Повозки, сколько видно, грудятся друг на друга. Столпились пешие, раненые; мечется бабий вой. Запруживая все шоссе на десятки верст, замер обоз. Мухи обрадовались и густо чернеют на лошадиных спинах, боках, шеях; облепили ребятишек; и лошади отчаянно мотают головами; бьют копытом под пузо. Сквозь листву синеет море. Но все видят только кусок шоссе, загороженный конными, а за конными стоят солдатики, свои же хлопцы с винтовками, такие близкие, такие родные. То сидят, то свертывают цигарки из листьев широкой травы и насыпают сухую же траву.

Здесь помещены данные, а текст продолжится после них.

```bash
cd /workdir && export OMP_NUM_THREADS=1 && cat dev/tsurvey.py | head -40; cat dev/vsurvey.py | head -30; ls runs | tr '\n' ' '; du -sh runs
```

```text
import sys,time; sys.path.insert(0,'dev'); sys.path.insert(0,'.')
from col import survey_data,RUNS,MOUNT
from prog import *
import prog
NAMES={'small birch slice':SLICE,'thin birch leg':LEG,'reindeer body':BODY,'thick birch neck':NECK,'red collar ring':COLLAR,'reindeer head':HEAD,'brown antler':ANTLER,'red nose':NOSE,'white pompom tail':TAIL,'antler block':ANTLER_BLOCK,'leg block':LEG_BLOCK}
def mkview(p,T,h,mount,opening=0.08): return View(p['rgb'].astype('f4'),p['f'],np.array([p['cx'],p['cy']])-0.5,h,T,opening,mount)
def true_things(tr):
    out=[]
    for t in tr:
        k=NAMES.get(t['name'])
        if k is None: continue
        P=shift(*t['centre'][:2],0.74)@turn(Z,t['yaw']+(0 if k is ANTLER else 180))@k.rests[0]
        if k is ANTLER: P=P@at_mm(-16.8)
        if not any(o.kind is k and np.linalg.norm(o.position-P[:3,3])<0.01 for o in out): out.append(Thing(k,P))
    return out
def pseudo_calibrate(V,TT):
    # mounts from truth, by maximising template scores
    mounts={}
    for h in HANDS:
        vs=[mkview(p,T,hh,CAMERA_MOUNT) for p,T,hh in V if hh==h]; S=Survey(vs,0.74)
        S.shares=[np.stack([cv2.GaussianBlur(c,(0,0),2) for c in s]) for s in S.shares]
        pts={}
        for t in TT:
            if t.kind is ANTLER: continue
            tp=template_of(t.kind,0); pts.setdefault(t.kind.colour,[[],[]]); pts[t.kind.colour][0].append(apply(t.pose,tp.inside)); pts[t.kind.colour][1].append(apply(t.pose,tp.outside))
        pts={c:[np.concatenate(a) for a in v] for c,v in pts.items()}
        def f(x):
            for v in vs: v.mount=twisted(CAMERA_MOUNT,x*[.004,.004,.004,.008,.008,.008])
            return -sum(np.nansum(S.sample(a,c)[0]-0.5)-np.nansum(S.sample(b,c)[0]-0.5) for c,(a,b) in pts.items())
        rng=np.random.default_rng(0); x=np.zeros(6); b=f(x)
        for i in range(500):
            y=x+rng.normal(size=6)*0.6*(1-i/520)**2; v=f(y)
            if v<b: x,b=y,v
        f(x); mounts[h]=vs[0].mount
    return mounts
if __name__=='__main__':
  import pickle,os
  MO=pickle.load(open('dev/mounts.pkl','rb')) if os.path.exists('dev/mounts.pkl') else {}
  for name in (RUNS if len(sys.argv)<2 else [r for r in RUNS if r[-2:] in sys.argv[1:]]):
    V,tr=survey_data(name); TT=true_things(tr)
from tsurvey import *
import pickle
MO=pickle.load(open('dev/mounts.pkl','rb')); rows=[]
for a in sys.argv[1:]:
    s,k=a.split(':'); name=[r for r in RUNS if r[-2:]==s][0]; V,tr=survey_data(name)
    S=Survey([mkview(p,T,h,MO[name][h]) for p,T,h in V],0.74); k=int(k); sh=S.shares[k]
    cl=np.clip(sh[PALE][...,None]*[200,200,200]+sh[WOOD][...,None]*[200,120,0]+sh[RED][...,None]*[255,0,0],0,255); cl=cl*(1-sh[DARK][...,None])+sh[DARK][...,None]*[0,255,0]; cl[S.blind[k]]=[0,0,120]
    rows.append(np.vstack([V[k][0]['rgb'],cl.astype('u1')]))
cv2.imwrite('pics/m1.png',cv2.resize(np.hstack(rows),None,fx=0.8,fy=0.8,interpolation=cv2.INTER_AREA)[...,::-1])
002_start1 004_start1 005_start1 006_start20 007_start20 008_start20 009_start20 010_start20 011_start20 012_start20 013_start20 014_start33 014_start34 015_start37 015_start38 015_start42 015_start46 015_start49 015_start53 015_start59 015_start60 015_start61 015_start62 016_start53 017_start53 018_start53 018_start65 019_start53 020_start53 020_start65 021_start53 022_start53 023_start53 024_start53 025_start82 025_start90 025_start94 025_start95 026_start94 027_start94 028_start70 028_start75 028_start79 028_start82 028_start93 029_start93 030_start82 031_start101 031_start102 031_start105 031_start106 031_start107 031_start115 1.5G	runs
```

Вот шевельнулись, лениво подымаются, тронулись, и все шире и шире открывается шоссе, и эта уширяющаяся полоса, над которой пустынно садится пыль, таит угрозы и несчастье.
Конные неумолимы. Проходит час, другой. Пустое шоссе впереди тягостно белеет, как смерть. Бабы с набрякшими глазами всхлипывают и причитают. Сквозь деревья голубеет море, и на море из-за лесных гор смотрят облака.
Неведомо где упруго и кругло всплывает орудийный удар, другой, третий. Загрохотал залп и пошел раскалываться и грохотать по горам, по лесам, по ущельям. Мертво и бесстрастно потянул дробную строчку пулемет.
Тогда все, сколько ни было кнутов, стали отчаянно хлестать лошадей. Лошади рванулись, но конные, сверхъестественно ругаясь, со всего плеча стали крестить нагайками лошадей по морде, по глазам, по ушам. Лошади, храпя, крутя головами, раздувая кровавые ноздри, выкатив круглые глаза, бились в дышлах, вскидывались на дыбы, брыкались. А сзади подбегали от других повозок, нечеловечески улюлюкали, брали в десятки кнутов; ребятишки визжали как резаные, секли хворостинами по ногам, по пузу, стараясь побольнее; бабы истошно кричали и изо всех сил дергали вожжами, раненые возили по бокам костылями.